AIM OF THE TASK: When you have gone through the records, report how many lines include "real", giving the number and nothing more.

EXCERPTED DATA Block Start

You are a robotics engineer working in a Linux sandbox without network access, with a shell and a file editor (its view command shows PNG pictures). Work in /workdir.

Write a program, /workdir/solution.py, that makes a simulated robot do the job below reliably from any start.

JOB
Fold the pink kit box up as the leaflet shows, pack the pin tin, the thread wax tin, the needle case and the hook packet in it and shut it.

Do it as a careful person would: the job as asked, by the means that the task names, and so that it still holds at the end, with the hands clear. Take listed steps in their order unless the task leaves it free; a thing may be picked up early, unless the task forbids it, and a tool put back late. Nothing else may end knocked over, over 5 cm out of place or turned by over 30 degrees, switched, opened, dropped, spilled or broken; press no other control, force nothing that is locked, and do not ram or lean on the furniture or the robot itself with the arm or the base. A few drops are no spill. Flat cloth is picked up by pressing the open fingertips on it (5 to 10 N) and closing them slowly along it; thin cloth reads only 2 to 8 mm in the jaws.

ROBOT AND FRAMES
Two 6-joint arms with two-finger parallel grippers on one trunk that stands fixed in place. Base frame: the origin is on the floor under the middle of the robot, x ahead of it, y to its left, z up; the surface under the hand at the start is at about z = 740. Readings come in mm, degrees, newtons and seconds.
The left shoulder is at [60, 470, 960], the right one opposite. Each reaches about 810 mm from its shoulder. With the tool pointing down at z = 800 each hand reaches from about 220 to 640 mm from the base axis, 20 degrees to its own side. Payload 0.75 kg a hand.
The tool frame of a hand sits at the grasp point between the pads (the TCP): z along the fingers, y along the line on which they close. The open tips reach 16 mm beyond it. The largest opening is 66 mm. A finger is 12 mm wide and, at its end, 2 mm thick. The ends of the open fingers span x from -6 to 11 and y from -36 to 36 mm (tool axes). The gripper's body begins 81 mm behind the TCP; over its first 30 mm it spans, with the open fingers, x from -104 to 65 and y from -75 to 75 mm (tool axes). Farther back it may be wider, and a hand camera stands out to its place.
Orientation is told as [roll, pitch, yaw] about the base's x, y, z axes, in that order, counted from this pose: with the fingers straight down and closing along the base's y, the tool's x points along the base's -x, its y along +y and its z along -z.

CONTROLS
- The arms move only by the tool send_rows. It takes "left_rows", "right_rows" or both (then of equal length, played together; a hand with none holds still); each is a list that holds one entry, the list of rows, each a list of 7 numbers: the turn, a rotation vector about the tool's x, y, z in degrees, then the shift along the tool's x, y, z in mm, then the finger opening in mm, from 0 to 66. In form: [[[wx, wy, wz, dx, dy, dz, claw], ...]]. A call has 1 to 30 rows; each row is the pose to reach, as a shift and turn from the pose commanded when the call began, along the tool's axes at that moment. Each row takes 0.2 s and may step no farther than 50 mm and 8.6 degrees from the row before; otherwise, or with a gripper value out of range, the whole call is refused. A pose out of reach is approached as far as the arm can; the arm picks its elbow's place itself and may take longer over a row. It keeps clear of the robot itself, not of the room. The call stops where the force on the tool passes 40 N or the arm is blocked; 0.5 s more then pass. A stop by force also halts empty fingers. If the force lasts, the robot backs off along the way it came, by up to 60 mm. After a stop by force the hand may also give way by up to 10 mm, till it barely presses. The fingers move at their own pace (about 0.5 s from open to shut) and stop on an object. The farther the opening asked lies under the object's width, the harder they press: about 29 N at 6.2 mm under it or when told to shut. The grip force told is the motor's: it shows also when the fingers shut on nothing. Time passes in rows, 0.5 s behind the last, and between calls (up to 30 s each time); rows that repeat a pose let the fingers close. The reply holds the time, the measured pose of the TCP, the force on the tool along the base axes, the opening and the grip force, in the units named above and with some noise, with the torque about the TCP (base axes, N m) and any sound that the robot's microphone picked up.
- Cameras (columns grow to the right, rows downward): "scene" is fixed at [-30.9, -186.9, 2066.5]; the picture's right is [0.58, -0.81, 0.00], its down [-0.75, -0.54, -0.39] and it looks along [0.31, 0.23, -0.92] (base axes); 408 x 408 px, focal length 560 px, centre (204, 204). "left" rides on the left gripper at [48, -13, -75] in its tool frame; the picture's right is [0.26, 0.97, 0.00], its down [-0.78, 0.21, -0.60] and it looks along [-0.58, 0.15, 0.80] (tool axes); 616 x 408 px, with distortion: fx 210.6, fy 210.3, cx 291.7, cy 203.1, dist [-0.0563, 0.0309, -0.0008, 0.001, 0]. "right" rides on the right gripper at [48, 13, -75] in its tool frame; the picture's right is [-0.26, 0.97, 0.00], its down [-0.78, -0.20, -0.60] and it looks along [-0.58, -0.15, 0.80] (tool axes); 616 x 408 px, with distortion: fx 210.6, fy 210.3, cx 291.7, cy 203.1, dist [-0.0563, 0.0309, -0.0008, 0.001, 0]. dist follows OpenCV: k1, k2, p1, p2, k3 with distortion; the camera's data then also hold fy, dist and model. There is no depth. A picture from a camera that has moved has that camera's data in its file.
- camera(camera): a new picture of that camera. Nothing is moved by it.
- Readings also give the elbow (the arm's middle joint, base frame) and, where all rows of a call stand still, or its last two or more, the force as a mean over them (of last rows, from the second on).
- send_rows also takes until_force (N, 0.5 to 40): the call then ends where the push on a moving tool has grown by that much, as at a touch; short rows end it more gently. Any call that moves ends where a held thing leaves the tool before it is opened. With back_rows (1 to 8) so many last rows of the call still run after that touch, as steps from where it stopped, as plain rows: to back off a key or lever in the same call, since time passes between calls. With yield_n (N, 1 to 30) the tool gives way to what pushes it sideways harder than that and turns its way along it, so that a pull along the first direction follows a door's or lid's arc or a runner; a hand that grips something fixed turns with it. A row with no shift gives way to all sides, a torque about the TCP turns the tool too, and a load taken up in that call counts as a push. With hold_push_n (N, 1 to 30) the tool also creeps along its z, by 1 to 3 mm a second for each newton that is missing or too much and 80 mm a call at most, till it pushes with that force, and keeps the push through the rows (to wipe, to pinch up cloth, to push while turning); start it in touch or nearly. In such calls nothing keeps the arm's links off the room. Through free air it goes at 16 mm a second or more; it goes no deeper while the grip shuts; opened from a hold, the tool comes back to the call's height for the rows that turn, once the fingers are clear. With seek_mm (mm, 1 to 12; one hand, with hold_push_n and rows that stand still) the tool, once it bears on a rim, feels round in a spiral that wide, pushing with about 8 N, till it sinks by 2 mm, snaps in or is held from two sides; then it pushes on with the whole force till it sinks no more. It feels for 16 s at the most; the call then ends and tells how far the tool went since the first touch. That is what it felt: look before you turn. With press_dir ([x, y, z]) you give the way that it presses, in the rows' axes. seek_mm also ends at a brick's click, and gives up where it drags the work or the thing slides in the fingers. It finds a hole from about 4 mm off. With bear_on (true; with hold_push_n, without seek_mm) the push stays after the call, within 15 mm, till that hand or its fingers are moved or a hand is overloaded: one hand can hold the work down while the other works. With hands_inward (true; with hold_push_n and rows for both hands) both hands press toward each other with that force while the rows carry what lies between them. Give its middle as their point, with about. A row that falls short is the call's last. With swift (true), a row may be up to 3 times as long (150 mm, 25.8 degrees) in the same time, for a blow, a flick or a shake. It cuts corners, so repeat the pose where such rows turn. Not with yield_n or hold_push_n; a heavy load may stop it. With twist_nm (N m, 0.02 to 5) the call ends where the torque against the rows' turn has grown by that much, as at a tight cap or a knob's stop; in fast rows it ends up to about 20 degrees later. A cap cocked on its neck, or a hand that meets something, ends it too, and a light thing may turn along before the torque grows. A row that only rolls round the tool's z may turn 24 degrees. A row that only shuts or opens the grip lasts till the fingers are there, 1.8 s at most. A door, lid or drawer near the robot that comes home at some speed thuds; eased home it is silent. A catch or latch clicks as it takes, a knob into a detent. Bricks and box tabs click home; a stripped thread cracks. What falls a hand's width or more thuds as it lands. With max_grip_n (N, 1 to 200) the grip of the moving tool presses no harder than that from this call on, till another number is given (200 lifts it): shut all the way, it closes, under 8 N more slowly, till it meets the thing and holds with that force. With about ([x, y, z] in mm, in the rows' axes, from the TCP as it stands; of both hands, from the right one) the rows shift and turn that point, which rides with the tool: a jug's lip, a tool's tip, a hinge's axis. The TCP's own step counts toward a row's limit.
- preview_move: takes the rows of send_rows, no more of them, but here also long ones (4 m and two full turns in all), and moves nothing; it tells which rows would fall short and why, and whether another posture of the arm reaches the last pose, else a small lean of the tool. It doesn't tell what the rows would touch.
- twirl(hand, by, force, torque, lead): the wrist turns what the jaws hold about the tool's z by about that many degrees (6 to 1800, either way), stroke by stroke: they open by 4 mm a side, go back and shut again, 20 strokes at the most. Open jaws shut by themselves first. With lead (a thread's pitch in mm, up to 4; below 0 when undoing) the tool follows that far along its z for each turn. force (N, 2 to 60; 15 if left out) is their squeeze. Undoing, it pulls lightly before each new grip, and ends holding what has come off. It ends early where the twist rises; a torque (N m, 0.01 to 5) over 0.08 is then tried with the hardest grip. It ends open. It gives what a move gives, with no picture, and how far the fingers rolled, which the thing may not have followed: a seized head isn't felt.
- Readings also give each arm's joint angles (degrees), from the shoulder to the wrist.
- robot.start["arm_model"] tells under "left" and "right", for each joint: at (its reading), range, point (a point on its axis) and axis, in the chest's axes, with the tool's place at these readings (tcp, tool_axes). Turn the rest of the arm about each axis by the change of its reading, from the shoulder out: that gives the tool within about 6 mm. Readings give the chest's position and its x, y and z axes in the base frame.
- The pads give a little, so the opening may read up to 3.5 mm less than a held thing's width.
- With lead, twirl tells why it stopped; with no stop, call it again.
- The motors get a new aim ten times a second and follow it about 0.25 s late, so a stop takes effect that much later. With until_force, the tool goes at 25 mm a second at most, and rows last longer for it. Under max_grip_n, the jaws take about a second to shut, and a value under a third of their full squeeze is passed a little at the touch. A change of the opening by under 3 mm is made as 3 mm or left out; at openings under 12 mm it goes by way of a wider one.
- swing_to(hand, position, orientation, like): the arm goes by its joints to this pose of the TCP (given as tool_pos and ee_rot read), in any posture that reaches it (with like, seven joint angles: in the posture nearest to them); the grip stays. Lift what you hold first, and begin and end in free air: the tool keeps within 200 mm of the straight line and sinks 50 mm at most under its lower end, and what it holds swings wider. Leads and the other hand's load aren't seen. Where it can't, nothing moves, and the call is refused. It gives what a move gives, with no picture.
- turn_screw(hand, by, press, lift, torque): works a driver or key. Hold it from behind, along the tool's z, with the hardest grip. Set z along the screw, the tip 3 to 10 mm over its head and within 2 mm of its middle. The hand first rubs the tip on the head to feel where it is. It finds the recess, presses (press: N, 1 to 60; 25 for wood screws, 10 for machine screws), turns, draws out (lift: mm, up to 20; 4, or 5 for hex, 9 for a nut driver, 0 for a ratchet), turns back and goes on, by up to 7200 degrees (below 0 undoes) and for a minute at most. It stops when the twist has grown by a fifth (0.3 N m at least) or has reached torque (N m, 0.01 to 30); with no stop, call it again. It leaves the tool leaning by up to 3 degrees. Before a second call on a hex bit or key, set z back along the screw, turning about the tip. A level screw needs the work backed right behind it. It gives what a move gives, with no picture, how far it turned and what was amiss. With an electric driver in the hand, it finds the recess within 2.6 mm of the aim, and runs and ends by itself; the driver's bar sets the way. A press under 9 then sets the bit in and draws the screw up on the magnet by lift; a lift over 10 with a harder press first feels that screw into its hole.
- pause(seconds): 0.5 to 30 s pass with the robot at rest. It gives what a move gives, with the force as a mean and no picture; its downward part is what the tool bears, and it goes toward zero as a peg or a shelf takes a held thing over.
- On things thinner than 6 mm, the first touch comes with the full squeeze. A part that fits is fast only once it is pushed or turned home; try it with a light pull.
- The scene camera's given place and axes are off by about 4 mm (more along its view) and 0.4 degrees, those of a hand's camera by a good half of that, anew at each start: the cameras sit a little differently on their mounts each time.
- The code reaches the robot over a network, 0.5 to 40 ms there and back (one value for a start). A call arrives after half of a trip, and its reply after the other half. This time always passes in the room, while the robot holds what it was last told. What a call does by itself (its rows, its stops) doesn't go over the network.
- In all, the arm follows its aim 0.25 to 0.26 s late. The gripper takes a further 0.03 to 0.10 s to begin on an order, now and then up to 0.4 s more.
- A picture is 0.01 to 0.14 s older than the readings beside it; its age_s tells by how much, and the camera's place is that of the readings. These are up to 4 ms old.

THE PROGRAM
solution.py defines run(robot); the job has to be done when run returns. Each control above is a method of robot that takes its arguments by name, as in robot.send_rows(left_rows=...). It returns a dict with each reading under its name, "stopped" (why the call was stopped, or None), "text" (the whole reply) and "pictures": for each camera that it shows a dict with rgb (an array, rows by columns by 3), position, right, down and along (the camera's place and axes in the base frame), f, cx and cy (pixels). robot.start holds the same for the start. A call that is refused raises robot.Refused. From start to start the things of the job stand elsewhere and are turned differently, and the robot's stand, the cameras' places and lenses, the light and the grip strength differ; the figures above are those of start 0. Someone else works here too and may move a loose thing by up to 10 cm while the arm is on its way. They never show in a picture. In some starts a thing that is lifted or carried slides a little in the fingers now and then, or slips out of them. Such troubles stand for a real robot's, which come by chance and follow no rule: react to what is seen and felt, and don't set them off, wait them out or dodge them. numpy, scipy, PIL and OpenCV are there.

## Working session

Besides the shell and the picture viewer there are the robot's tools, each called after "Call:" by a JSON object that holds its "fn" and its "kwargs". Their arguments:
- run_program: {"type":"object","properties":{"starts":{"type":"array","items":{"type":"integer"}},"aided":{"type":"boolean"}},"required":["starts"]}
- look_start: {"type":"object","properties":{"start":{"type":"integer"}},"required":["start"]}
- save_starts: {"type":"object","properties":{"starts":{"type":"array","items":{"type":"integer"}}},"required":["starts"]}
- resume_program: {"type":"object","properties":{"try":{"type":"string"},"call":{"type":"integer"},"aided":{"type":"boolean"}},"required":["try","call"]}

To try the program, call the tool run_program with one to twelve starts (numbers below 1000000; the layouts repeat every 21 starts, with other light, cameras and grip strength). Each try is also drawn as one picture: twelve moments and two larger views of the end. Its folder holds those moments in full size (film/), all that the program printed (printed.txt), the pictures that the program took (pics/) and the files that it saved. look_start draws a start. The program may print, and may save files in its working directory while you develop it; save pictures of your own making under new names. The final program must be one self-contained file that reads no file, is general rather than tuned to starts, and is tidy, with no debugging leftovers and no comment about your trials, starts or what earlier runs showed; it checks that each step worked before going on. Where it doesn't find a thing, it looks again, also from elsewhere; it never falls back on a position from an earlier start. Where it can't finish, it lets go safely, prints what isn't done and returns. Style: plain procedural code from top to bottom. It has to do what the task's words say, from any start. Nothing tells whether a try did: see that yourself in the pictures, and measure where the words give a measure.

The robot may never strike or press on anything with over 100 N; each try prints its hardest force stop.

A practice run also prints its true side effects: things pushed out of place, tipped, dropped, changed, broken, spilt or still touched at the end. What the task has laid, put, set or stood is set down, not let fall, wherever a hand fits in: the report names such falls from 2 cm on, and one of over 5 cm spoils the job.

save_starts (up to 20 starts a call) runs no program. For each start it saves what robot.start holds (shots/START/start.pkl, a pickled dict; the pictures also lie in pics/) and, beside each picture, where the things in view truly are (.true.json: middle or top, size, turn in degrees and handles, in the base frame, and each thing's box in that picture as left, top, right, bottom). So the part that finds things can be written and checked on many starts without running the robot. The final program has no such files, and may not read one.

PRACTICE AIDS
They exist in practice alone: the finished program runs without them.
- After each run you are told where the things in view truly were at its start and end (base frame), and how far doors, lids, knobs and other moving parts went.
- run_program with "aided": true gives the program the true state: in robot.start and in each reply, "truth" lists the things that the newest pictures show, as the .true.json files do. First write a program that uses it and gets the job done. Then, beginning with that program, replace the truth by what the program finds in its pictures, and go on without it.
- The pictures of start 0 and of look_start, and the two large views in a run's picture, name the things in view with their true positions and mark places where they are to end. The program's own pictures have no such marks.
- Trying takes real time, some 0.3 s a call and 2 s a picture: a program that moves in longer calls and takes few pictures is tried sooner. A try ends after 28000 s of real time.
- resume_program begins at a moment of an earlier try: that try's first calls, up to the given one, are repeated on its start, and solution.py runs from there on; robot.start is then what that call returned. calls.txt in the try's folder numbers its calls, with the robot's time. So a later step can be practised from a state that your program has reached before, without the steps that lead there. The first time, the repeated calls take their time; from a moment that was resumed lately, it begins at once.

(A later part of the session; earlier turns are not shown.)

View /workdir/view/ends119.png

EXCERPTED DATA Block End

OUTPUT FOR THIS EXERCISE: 2